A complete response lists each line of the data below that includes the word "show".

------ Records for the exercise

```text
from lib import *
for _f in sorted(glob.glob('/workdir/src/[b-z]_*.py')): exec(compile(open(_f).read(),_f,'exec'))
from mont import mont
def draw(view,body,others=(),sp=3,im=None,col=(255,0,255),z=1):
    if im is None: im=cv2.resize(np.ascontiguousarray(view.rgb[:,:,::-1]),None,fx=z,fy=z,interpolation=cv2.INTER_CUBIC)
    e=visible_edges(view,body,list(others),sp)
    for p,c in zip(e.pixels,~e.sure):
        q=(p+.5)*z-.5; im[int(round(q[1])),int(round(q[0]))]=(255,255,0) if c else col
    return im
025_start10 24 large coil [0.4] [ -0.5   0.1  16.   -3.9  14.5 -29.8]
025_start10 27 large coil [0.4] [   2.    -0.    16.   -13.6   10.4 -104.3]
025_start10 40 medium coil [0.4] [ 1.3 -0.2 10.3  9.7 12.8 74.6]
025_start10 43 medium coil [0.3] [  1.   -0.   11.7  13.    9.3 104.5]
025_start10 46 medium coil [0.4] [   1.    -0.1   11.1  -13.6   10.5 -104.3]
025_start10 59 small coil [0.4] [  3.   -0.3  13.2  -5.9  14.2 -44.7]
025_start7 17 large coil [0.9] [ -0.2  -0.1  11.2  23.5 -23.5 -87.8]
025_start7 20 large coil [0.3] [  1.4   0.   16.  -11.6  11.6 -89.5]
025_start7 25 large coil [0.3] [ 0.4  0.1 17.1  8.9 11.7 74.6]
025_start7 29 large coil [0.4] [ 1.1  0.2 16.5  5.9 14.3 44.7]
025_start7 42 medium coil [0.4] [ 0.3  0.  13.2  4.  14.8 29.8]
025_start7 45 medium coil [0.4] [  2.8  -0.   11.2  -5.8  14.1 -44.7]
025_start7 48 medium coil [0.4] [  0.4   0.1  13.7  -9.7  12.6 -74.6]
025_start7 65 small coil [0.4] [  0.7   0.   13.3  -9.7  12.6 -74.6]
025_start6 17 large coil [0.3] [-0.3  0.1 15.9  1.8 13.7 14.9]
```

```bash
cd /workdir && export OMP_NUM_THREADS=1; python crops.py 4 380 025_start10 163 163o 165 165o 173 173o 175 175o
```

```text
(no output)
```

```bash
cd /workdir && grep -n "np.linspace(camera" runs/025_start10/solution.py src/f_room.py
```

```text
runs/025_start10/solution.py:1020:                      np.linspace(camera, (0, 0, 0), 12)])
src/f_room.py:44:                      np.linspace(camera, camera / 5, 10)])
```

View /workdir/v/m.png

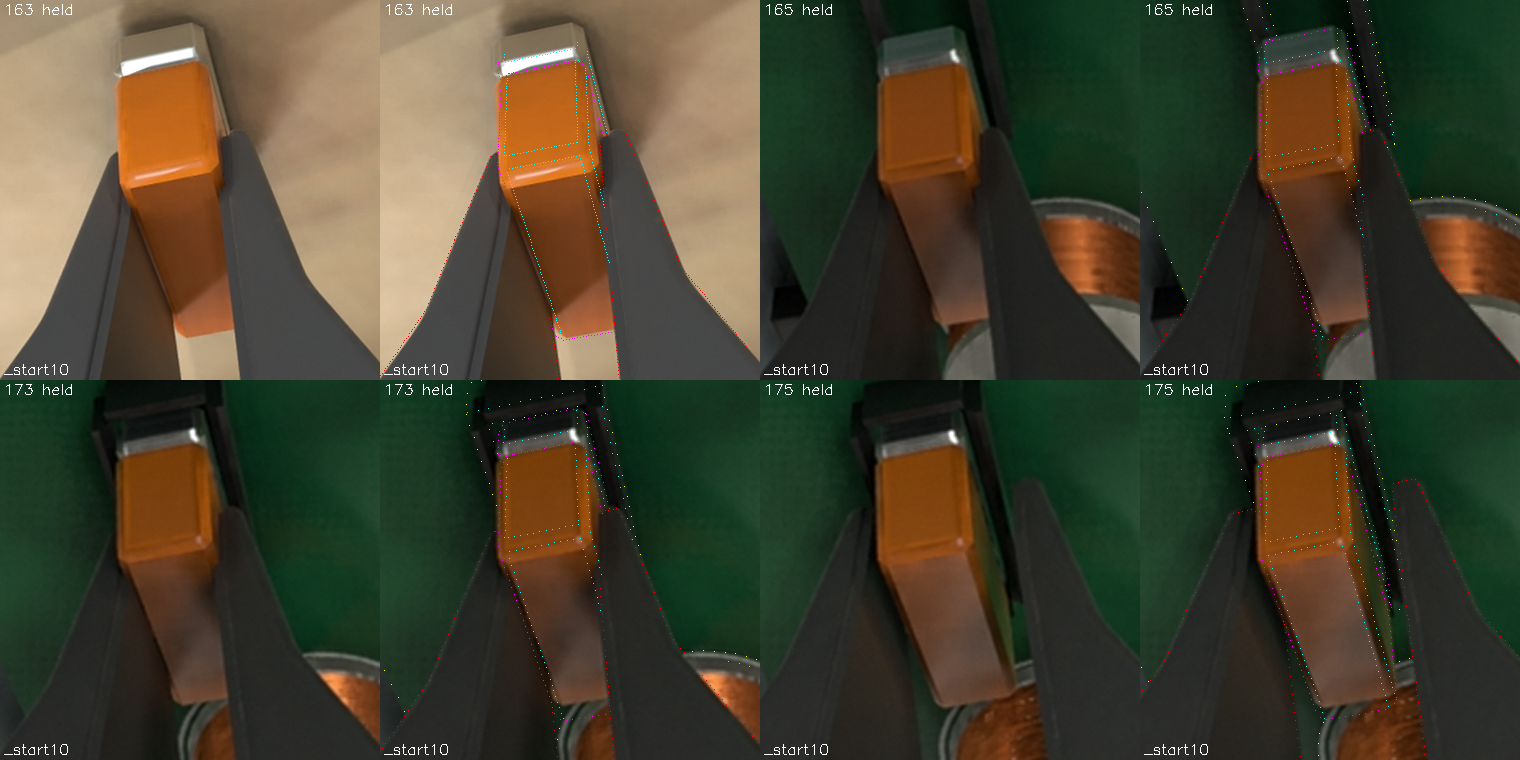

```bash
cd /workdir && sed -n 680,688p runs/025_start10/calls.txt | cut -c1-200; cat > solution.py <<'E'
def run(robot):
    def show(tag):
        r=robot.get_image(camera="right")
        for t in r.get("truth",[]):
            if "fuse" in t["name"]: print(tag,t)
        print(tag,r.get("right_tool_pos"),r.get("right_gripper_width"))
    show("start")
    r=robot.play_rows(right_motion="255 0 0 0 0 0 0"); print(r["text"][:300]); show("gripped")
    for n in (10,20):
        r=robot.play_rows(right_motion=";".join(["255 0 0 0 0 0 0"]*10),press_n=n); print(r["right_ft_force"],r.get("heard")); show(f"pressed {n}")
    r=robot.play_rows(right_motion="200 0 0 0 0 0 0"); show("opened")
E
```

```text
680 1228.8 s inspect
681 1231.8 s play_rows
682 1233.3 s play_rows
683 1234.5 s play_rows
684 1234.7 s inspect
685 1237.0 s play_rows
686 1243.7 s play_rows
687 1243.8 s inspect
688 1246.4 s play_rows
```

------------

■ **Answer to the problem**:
    def show(tag):
    show("start")
    r=robot.play_rows(right_motion="255 0 0 0 0 0 0"); print(r["text"][:300]); show("gripped")
        r=robot.play_rows(right_motion=";".join(["255 0 0 0 0 0 0"]*10),press_n=n); print(r["right_ft_force"],r.get("heard")); show(f"pressed {n}")
    r=robot.play_rows(right_motion="200 0 0 0 0 0 0"); show("opened")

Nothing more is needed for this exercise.